Another pitfall is ignoring custom product pages. Most advertisers just run with the default App Store listing, missing an easy opportunity to align visuals with user intent.

It’s a mistake that can silently eat away at your conversion rate.

3. Bid Stagnation

Then, there’s bid stagnation. ASA doesn’t come with automated bid rules, which means if you’re not manually adjusting CPTs, your performance will erode over time.

4. Forgetting Negative Keywords

Finally, many marketers forget to actively review negative keyword opportunities. If you’re not trimming irrelevant traffic, you’re probably paying for taps that will never convert.

The good news? Most of these mistakes are fixable once you know what to look for and take the time to make deliberate optimizations.

The Bottom Line: Is Apple Search Ads Worth It?

If you market an app, or even plan to in the future, Apple Search Ads is absolutely worth testing.

It puts your brand in front of users with the highest purchase intent available in the app ecosystem.

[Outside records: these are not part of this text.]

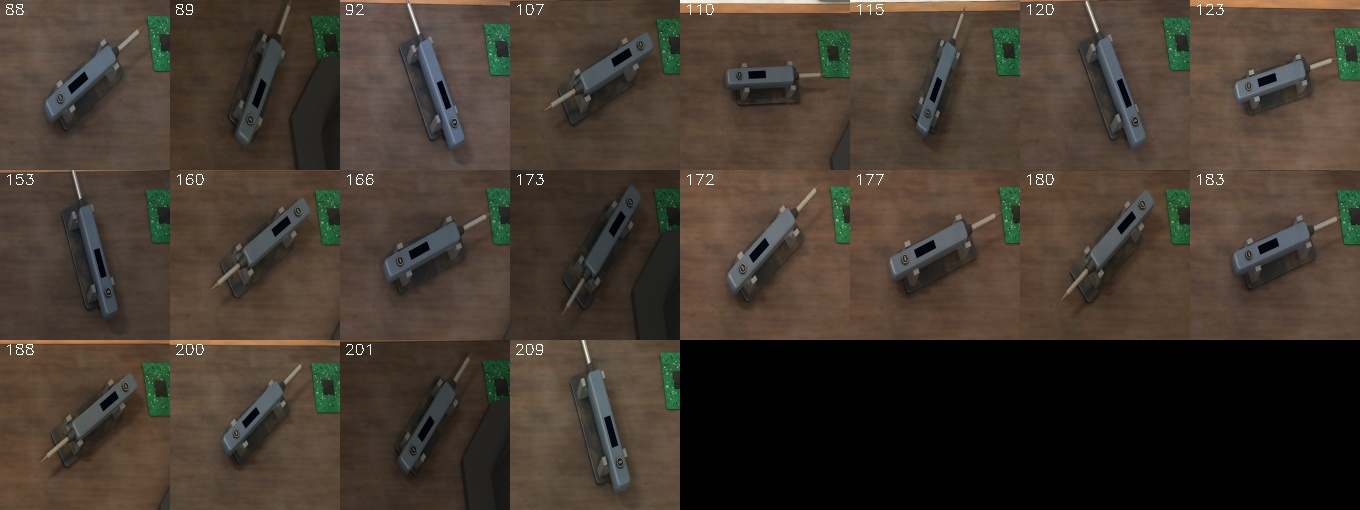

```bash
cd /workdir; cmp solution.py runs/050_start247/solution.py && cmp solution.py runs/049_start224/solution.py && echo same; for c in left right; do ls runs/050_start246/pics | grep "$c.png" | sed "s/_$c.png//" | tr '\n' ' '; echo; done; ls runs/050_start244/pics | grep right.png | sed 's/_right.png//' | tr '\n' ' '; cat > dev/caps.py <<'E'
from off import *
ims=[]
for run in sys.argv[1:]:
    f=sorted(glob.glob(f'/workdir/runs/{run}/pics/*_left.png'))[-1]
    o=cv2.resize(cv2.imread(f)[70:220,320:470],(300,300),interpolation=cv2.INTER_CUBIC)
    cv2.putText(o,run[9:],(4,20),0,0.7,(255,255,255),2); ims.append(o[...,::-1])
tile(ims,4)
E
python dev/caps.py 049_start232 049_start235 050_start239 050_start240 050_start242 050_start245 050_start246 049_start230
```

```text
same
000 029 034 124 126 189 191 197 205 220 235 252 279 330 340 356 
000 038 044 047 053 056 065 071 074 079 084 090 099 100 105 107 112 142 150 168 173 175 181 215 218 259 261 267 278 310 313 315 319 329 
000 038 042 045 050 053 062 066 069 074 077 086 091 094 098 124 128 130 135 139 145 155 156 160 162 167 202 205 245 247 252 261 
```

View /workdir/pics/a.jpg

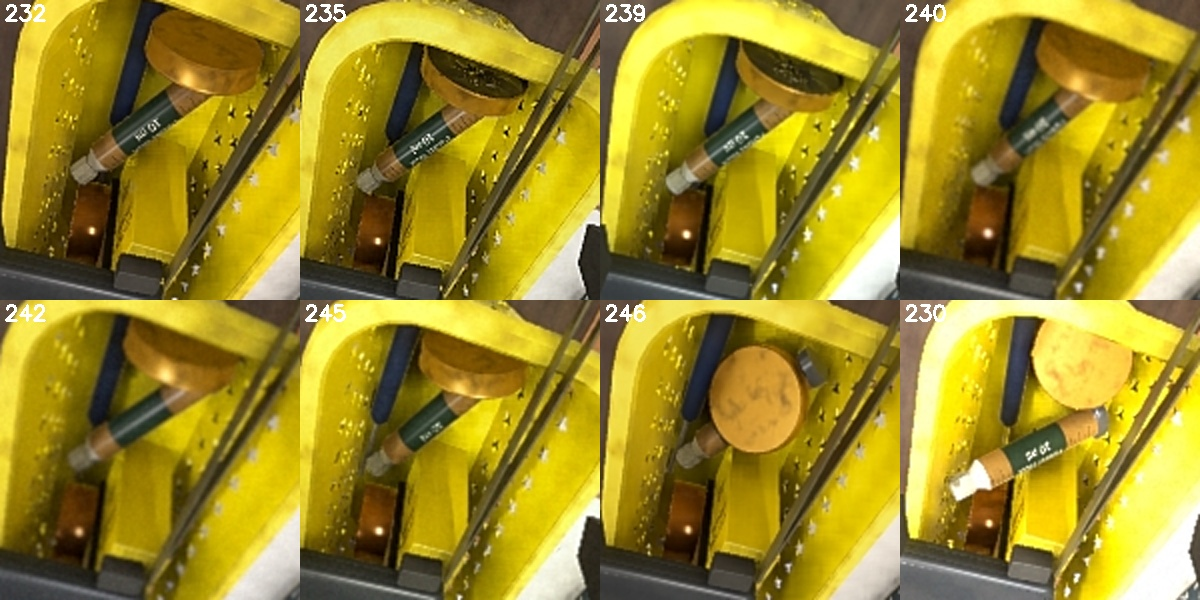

While it lacks some of the advanced audience targeting of other ad platforms, it compensates with simplicity, clear keyword intent, and an ecosystem designed for conversions, not just clicks.

Like any paid media channel, success comes from thoughtful campaign structure, active management, and the willingness to iterate.

If you’ve been putting Apple Search Ads on the back burner, now’s the time to give it the attention it deserves.